Сеньор Гомес оттолкнул Русова, ринулся на сеньора Гонсалеса. В глубине коридора показался Серегин. Он быстро подошел, взглянул на Русова, мол, успокоить мореплавателей? И Русов кивнул, но тут же сказал:
— Валюха, быстро тащи сеньора Ортегу сюда. Ввяжемся, накатают потом, что мы их избили. Пускай-ка сами разбираются.
И он отступил, захлопнул дверь. Раза три кто-то тяжко ухался в нее. То ли сеньор Гомес швырял сеньора Гонсалеса, то ли наоборот, сеньор Гонсалес шлифовал спину и бока сеньора Гомеса о переборки и дверь каюты, пока не показался спешащий к месту баталии сеньор Ортега. Русов, подпиравший дверь плечом, отскочил, дверь распахнулась, и оба мореплавателя выкатились в коридор. Что-то страстно выкрикнув, сеньор Ортега ловким, точным ударом уложил на палубу сеньора Гонсалеса. В следующий момент и сеньор Гомес, как лягуха, распластался на палубе, но уже на ногах был второй сеньор. Еще удар, да еще какой!.. Видно, оба сеньора, и Гонсалес и Гомес, уже порядком приустали, потому что Ортега быстро завалил одного из мореплавателей на койку, а второму вывернул за спину руку и глянул на Русова. Да, лучше будет, если драчунов развести по разным каютам.
— Двенадцать часов ноль-ноль минут, — разнесся по судовым помещениям бодрый, как всегда, голос Куликова: — Команде обедать.
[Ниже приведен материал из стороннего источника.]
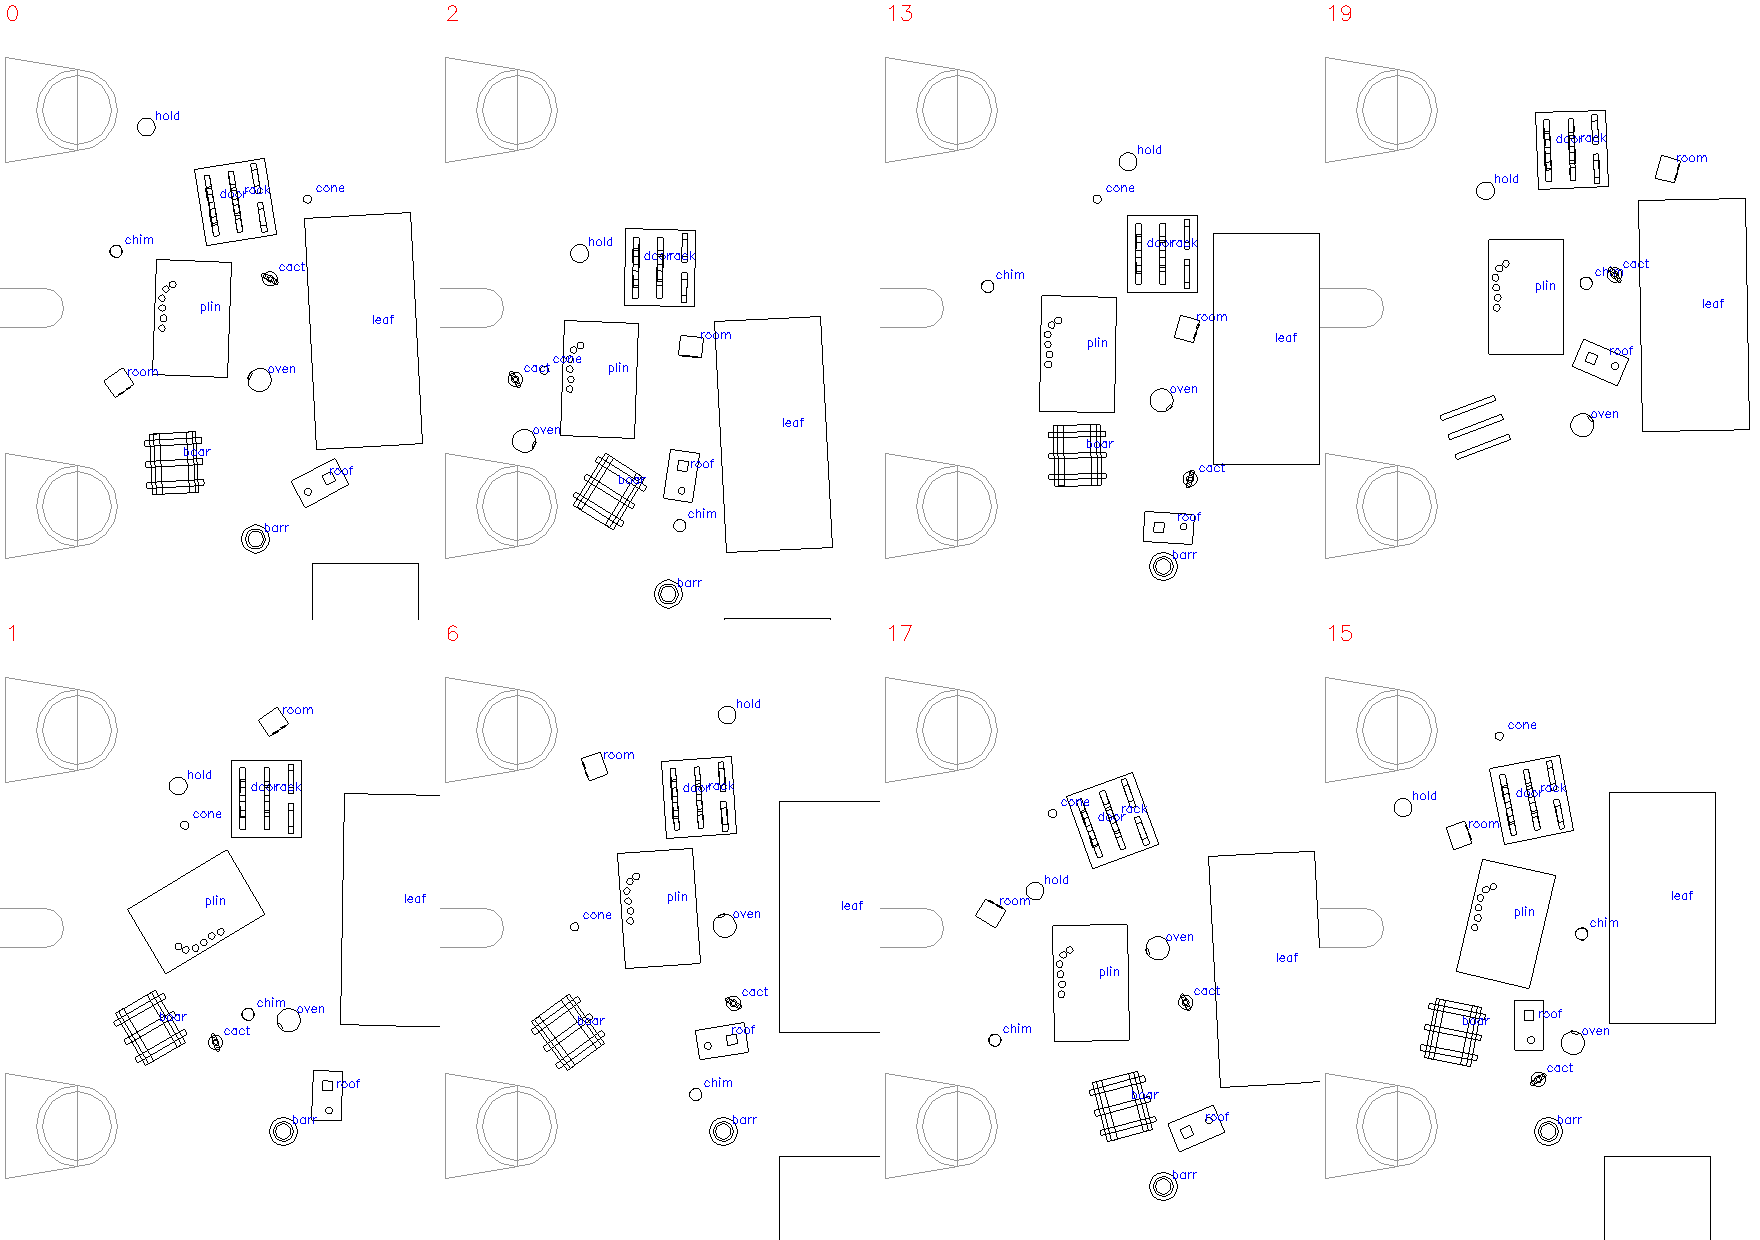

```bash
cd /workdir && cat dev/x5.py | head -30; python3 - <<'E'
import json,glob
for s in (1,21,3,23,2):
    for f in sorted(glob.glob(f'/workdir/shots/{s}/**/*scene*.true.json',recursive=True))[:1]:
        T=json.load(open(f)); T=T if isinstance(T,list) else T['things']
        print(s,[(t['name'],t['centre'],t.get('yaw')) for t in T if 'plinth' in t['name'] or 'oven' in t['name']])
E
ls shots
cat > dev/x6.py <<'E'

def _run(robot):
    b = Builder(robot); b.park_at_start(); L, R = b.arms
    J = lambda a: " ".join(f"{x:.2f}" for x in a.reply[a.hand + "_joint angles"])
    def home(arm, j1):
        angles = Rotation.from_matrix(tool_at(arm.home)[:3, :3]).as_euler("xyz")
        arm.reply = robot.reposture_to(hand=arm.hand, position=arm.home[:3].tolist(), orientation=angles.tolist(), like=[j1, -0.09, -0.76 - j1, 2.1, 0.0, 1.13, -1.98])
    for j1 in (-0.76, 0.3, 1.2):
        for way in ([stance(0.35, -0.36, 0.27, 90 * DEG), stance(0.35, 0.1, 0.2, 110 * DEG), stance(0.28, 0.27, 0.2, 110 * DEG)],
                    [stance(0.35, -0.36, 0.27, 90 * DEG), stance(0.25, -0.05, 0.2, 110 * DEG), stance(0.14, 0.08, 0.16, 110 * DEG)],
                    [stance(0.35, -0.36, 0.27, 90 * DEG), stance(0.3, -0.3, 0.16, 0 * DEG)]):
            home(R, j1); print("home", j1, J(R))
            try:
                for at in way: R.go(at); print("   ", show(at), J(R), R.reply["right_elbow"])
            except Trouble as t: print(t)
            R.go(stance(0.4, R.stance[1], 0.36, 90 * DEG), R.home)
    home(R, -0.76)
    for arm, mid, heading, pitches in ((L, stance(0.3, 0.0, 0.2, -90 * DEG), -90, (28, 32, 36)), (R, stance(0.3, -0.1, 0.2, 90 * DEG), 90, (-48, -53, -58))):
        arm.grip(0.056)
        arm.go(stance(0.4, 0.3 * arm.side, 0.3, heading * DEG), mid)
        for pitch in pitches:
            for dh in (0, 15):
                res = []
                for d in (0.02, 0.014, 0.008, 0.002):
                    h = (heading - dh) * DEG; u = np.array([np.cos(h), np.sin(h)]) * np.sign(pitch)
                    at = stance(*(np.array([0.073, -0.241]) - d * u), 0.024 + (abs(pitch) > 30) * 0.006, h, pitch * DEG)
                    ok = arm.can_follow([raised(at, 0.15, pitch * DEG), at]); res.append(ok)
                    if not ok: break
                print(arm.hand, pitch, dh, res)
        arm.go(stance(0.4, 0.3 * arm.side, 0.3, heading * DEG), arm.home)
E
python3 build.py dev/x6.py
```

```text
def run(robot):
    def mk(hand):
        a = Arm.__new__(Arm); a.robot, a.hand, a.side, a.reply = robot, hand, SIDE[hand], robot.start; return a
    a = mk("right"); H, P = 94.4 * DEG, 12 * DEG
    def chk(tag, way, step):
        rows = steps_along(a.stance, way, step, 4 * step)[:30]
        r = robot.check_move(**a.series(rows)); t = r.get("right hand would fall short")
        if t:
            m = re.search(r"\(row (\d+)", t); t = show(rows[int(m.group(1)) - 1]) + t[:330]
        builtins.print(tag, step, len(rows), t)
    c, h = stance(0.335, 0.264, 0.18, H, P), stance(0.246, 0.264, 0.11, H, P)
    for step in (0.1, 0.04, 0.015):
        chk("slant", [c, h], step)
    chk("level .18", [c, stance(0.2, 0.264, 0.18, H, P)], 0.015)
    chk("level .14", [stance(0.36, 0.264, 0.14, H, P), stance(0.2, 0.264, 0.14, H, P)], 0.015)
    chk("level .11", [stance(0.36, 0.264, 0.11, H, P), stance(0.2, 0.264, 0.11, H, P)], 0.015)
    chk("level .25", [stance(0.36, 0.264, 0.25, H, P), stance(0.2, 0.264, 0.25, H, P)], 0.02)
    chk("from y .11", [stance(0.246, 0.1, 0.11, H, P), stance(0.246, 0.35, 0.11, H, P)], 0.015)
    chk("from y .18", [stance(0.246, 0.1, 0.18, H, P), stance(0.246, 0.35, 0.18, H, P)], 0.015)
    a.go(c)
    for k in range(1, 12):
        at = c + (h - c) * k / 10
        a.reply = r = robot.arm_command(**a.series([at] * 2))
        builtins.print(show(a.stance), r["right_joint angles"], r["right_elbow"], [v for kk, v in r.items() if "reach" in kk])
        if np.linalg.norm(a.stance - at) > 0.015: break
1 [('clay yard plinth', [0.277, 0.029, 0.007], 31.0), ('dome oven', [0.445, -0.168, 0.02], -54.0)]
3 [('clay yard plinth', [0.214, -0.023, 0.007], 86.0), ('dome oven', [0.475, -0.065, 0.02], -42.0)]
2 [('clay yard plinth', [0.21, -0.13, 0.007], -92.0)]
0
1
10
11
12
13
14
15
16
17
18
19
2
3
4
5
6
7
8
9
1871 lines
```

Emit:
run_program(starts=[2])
«Как-то обстоят дела у Тани?» — подумал Русов и направился к госпиталю. Постучал. Назвал себя. Щелкнул ключ, Русов вошел. Таня лежала на койке, прикрытая простыней. Доктор сидел на краешке постели, держал ее руку, проверял пульс. В углу каюты с коротким пожарным ломиком в руке таился Юрик Роев. Русов опустился в кресло, спросил:
— Ну как, Таня?
— М-мм... сейчас орать буду... — ответила та. Лицо у нее горело, весь лоб в капельках пота. Она закусила губу, мотнула головой. — То немного отпустит, то так схватывает, что, кажется, умру. Чувствую, что вот-вот и... Толя, я не умру, а?
— Ты у нас крепкая, Танюха. Ты же морячка, милая ты наша. — Гаванев промокнул со лба Тани пот, улыбнулся ей: — И все будет отлично. — Кивнул на люльку: — И уже сегодня этот кораблик получит пассажира. — Он встал, поправил халат: — Коля и Роев, уходите.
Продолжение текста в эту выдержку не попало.